Explaining the file explorer - The program we use to view files on our computer. We also discuss Total Commander, which I am going to use during this course.
Explaining the Hex Editor - A program that allows us to view the internal structures of files inside our computer. Specifically we discuss the HxD Hex Editor.
We discuss the idea of numeric bases, and specifically we take a look at base 10 and base 2. Finally we have some examples of addition and subtraction in base 2.
We introduce three ways to convert numbers between different numeric representations: Direct evaluation, Finding largest power and Remainder evaluation.
We discuss how to decide which conversion method to use in different cases, and also show a few examples of converting numbers between different bases.
We discuss the Hexadecimal base (Base 16), and show its special relation to base 2.
We answer the question: Why is every hex digit is represented by exactly 4 binary digits?
We discuss the subtraction operation, and also negative numbers, in the base 10 representation. We study how to invoke subtraction using only the addition operation.
We introduce the two's complement representation, which allows us to deal with signed numbers in base 2, just like we did previously in base 10.
We look at examples of signed addition, we deal with some exceptions regarding
the two's complement representation, then we view a graphical representation of
the positive and negative numbers in the two's complement, and finally we
discuss some philosophy of representation.
Basic history of the x86 architecture: The first processors in the family, the idea of backwards compatibility in the x86 architecture, and the different modes inside the x86 processors.
We explain how programs are stored in memory, and how they are executed by the processor. Next we study about the x86 32-bit registers.
We learn about the general structure of x86 instructions, and we discuss the MOV instruction.
We introduce the ADD and SUB instructions.
We introduce the INC, DEC and MUL instructions.
We show examples for exceptions generated by using the DIV instruction.
We look at some examples of using the DIV instruction (With numeric examples). Finally we summarize the Basic Arithmetic series of lessons.
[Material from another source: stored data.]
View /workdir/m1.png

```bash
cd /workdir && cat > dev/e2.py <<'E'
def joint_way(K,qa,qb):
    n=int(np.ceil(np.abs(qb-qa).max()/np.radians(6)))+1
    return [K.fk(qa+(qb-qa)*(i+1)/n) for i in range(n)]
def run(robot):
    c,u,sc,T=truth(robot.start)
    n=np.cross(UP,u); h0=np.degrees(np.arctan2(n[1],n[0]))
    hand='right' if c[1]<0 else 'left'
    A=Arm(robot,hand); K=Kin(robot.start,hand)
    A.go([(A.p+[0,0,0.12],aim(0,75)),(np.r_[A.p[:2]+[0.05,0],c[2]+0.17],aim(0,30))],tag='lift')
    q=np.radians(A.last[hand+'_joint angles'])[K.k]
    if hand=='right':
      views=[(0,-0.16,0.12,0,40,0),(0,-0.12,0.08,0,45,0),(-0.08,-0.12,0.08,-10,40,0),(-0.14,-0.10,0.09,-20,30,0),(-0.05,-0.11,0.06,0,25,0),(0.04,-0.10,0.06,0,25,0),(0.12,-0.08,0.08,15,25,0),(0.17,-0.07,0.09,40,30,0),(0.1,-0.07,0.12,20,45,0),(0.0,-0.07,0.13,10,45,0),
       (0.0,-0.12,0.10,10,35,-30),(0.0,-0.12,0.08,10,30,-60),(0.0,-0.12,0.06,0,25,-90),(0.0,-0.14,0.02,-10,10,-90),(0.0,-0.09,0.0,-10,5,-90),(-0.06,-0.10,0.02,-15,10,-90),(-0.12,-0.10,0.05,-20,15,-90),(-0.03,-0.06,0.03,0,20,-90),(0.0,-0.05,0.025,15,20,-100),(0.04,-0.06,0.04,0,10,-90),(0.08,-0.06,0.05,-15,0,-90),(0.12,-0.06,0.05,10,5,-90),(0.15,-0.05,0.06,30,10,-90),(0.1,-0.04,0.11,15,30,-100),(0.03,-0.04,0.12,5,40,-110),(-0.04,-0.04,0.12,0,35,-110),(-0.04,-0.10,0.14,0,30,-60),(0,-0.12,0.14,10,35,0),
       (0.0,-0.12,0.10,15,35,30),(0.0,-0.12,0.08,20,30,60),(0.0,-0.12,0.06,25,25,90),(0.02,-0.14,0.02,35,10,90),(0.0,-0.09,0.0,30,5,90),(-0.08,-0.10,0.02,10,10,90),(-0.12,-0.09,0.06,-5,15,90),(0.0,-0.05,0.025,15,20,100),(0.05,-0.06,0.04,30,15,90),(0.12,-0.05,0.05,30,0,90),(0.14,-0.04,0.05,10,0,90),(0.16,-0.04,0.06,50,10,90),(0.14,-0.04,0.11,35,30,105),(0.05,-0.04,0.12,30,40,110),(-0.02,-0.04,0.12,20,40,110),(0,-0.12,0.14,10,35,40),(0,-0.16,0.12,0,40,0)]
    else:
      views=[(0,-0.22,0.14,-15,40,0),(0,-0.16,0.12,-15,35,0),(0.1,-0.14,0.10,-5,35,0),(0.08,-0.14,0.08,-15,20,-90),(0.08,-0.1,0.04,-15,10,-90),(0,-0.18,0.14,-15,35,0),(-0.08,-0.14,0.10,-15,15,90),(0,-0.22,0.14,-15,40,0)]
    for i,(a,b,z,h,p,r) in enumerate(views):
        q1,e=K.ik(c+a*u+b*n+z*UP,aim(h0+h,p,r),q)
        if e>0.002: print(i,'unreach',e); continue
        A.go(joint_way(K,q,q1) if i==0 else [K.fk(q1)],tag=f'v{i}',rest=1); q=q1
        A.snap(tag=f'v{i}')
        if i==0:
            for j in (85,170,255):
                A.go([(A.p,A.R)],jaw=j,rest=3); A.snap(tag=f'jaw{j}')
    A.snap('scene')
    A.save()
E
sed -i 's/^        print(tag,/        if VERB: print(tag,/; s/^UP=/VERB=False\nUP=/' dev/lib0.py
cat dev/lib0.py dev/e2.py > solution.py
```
Introducing FASM - The Flat Assembler.
We discuss a few different common assemblers, and finally we describe FASM, and a few different reasons to use FASM. We end with a short description of how to install FASM. We will expand on this in the next lessons.
Fasm installation. We take a look at Fasm's website, and explain how to download and install Fasm.
We assemble our first program - bare.asm, and view the generated file in a hex editor.
We take a look at the program console.asm, which is our first console program. We discuss the source code of console.asm
We try to assemble the console.asm program, and we have to fix the INCLUDE environment variable to make that happen. Finally we manage to assemble and run the program. We then analyze the output file with a hex editor.
We introduce first_program.asm. This is our first program that actually has input and output. We take a look at the source code, and compare it to console.asm, the previous program. Later we try to assemble the program. For that task, we have to update the INCLUDE environment variable. Finally we run the program, and analyze the output of the program.
We create our own program, based on first_program.asm. Our program will read two numbers from the user, add those two numbers, and then print the result back to the console.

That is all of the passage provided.